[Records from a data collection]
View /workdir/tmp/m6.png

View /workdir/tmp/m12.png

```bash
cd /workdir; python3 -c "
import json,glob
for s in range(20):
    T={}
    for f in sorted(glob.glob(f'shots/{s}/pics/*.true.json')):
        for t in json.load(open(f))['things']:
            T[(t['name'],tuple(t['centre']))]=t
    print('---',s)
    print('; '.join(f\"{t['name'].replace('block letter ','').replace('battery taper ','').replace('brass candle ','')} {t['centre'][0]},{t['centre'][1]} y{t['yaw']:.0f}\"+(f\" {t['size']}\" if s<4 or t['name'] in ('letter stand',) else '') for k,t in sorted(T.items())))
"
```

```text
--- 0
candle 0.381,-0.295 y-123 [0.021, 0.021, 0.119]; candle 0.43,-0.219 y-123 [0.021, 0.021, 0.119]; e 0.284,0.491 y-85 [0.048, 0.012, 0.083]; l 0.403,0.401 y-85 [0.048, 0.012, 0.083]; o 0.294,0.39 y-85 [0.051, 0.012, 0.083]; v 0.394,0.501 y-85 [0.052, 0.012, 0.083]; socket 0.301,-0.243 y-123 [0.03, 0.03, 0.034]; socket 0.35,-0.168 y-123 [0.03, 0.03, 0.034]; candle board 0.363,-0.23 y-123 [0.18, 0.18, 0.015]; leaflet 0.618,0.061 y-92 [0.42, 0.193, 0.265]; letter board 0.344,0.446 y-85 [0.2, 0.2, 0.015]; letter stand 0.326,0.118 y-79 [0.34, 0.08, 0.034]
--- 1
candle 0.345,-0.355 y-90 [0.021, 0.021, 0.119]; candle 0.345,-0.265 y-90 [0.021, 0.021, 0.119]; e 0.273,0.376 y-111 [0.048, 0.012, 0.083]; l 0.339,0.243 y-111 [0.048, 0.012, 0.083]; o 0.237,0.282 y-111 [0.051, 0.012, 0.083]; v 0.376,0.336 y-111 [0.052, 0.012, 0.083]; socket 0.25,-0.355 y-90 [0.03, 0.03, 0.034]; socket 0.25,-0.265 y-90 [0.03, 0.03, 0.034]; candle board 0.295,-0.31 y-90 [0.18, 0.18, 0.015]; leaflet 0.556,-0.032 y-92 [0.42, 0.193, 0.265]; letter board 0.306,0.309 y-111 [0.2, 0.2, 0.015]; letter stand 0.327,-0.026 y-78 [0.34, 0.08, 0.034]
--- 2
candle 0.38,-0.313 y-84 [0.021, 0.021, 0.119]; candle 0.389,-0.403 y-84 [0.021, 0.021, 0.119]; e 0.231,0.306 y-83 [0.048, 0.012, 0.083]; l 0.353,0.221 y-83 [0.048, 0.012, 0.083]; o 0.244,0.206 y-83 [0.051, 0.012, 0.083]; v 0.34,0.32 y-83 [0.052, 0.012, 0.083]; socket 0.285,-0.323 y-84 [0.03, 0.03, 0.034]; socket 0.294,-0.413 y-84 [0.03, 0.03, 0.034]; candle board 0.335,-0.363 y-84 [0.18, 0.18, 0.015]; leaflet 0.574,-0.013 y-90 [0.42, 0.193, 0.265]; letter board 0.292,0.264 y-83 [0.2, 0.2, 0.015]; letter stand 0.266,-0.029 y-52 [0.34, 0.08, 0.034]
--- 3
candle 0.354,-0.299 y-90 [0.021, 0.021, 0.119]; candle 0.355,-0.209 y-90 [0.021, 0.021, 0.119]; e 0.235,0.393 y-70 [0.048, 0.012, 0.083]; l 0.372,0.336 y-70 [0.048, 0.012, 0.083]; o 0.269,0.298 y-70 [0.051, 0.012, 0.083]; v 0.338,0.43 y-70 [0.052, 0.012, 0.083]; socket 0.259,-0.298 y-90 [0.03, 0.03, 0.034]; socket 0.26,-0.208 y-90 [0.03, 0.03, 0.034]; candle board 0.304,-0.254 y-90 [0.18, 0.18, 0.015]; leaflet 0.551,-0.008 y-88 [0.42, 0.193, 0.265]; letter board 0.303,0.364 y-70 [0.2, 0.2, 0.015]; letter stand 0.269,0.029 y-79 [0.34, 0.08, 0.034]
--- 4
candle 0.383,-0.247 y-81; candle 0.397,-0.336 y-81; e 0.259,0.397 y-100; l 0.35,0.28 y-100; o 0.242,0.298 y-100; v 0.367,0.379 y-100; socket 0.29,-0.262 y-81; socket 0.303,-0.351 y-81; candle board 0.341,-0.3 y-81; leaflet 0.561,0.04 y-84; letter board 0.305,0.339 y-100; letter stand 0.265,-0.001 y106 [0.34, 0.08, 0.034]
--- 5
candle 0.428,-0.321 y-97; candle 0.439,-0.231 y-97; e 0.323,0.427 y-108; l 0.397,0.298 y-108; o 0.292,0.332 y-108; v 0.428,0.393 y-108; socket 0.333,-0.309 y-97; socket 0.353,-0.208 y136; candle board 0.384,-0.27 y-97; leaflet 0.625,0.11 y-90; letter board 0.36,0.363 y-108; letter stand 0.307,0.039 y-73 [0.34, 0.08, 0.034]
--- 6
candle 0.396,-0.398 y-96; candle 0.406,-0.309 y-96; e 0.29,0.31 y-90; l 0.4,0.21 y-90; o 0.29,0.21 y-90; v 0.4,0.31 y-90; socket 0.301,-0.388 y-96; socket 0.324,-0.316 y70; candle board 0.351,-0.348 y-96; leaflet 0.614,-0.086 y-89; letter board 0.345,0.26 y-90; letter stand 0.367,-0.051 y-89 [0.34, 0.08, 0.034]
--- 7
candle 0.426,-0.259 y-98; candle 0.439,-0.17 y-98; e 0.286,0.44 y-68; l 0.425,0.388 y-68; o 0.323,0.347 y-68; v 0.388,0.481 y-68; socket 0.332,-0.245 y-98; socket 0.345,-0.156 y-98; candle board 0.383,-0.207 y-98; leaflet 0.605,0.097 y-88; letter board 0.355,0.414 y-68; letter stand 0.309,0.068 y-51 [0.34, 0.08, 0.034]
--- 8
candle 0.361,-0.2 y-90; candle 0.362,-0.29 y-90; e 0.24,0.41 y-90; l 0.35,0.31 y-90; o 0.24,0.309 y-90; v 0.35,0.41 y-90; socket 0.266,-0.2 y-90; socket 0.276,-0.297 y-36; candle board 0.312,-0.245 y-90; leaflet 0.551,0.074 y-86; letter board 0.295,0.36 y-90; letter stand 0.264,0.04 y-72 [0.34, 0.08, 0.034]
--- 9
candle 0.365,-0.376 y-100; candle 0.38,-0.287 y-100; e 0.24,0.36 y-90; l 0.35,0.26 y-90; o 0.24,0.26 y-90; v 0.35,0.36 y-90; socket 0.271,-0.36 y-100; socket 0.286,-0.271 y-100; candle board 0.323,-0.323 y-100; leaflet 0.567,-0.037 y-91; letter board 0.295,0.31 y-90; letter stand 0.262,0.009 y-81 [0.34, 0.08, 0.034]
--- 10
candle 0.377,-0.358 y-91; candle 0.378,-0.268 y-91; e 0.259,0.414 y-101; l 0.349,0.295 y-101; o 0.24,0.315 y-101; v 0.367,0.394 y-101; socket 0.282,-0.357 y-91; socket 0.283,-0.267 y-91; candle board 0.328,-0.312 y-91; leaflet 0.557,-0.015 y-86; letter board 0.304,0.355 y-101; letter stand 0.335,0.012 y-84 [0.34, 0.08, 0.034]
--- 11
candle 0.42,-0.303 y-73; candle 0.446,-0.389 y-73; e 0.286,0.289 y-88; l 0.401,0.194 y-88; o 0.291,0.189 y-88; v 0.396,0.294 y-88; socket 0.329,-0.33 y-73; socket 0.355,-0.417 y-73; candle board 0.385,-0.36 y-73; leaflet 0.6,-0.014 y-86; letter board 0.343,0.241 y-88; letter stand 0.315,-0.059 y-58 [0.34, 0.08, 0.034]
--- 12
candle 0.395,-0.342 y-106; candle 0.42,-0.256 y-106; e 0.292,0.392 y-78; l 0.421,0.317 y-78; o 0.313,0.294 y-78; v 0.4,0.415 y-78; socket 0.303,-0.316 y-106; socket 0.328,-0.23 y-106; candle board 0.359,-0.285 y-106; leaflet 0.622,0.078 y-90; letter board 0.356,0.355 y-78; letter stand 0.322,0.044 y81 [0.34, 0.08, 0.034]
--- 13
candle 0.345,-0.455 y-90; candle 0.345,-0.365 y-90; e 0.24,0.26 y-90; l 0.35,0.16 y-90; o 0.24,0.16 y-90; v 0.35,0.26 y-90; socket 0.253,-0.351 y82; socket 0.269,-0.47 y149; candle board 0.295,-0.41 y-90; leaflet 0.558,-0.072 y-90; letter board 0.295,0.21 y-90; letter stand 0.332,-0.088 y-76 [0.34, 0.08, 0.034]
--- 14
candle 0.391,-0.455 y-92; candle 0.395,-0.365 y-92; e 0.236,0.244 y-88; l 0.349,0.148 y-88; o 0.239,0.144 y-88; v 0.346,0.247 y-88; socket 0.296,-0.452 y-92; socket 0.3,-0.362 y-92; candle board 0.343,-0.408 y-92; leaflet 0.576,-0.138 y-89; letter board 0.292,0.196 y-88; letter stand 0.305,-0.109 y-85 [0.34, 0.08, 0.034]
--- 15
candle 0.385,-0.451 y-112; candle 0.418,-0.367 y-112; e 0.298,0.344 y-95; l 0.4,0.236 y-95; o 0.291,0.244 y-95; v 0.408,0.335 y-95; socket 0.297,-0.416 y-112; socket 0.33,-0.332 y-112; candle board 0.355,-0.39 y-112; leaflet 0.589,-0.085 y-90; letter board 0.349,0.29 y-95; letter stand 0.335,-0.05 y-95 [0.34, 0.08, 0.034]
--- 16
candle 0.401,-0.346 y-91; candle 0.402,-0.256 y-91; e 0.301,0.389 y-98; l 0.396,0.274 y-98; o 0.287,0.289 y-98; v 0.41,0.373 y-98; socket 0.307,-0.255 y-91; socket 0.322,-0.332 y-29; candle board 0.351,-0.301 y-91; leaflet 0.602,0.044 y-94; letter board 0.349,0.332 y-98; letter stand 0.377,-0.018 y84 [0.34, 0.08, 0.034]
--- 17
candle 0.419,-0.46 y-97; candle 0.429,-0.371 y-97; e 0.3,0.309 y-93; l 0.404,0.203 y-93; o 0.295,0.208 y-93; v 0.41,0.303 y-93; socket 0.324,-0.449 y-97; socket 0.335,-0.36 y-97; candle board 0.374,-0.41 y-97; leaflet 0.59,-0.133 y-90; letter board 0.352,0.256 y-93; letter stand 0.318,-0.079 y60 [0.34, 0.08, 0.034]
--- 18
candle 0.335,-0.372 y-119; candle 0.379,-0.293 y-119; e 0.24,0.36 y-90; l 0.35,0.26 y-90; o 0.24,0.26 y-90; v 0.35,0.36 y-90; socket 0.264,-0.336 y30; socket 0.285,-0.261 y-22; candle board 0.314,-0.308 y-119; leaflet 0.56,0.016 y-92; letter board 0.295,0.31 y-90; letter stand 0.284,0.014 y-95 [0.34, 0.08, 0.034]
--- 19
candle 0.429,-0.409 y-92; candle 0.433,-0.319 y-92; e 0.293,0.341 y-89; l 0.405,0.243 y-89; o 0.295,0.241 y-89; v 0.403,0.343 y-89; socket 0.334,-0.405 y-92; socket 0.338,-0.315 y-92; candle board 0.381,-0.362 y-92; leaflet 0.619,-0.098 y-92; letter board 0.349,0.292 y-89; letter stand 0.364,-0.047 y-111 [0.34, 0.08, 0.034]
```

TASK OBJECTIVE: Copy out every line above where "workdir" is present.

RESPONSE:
View /workdir/tmp/m6.png
View /workdir/tmp/m12.png
cd /workdir; python3 -c "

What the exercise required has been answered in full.